La prima cosa che Hermione notò entrando in salotto fu un bel biondino di sua conoscenza seduto comodamente su una sedia davanti a un vassoio stracolmo di brioches, fette biscottate e marmellate di ogni genere e qualità, vicino al bricco del the, del latte e a quello del caffè. Lui era già vestito, un paio di pantaloni scuri e un maglione grigio fumo. I capelli ancora umidi – probabilmente aveva appena finito di fare la doccia – accuratamente pettinati.

Draco stava sfogliando con fare annoiato un famoso quotidiano babbano, che aveva scoperto essere del tutto privo di immagini e fotografie in movimento. In una mano teneva una tazzina di caffè, soffiandovi leggermente sopra per raffreddare la bevanda fumante.

Quando sentì la porta della camera aprirsi sollevò lo sguardo per un attimo, incrociando quello di lei.

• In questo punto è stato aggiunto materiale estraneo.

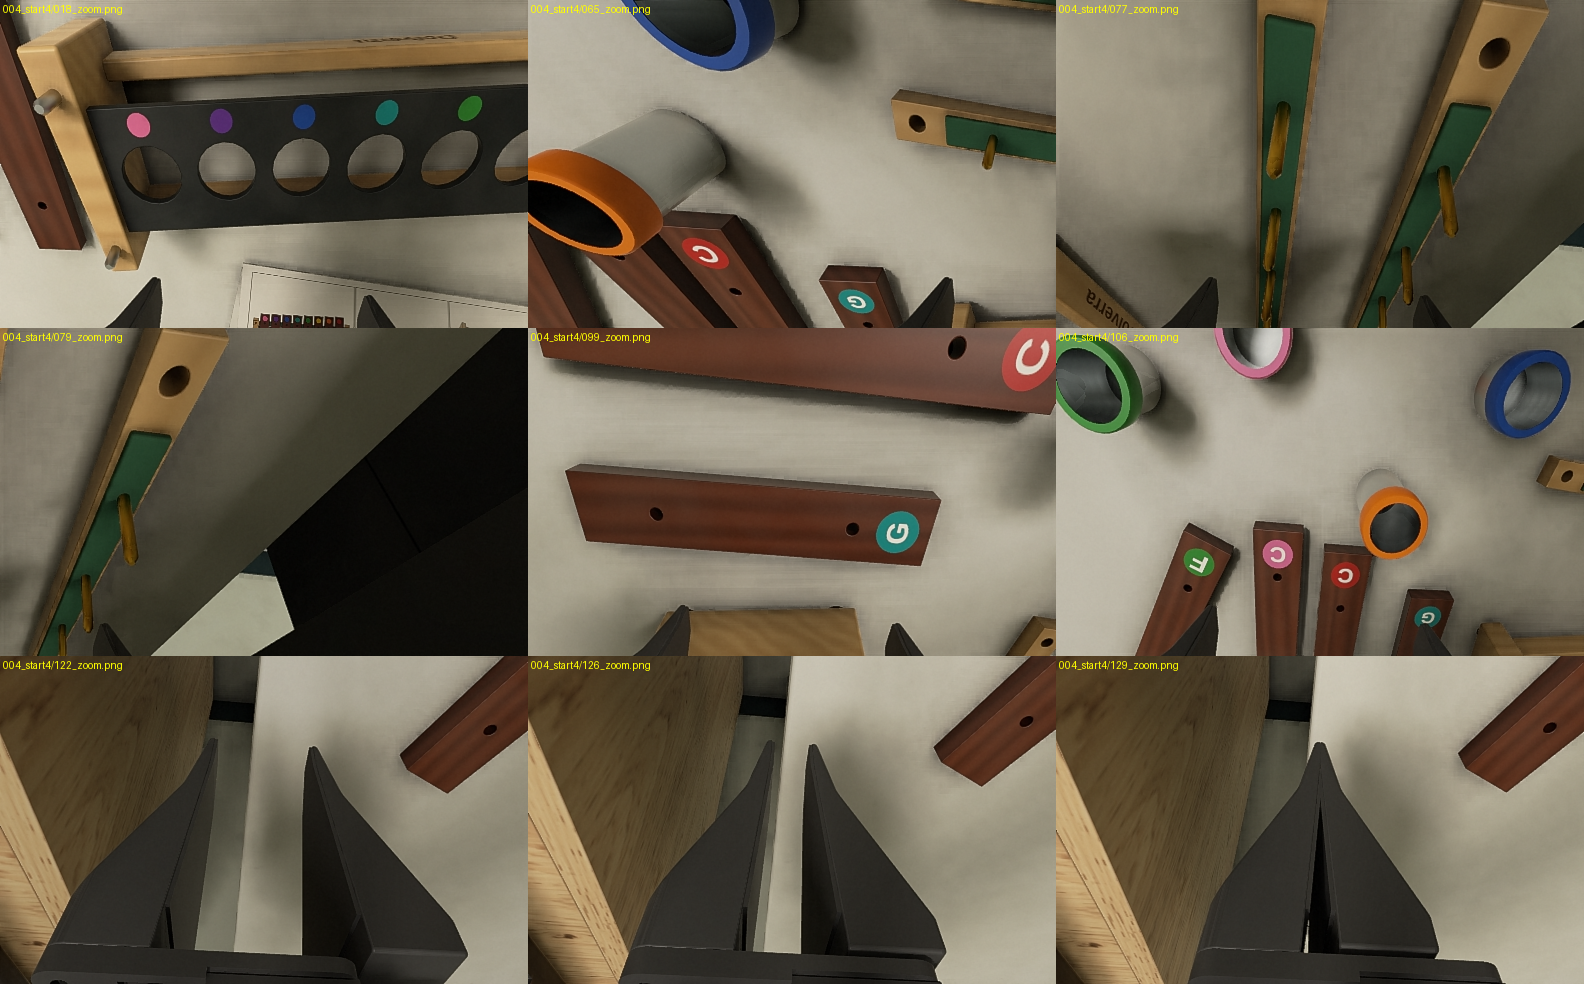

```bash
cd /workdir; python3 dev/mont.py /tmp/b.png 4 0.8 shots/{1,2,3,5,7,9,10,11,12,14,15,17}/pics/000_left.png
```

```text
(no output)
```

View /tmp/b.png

"Ciao" – lo salutò Hermione titubante con un sorriso appena accennato.

"Ciao" – rispose lui tranquillo, riabbassando poco dopo gli occhi sul giornale. Finì di sfogliarlo, poi lo ripiegò, appoggiandolo su una sedia libera.

"Temo di non aver sentito la sveglia. Dovevi svegliarmi, abbiamo un sacco di cose da fare oggi"

"C’è ancora tempo" – asserì Draco – "Le biblioteche non aprono mai prima delle nove. Siediti, la colazione si sta raffreddando"

Hermione prese posto di fronte a lui, afferrando l’unica brioches al cioccolato – "Tu non la mangi?"

"No, preferisco quelle alla crema. Detesto il cioccolato"

"Non sai cosa ti perdi. Comunque meglio così, vorrà dire che per tutto il tempo che staremo qui mangerò anche la tua porzione di brioches al cioccolato, tiramisù, biscottini vari al cacao…" – cominciò ad elencare estasiata la Grifondoro.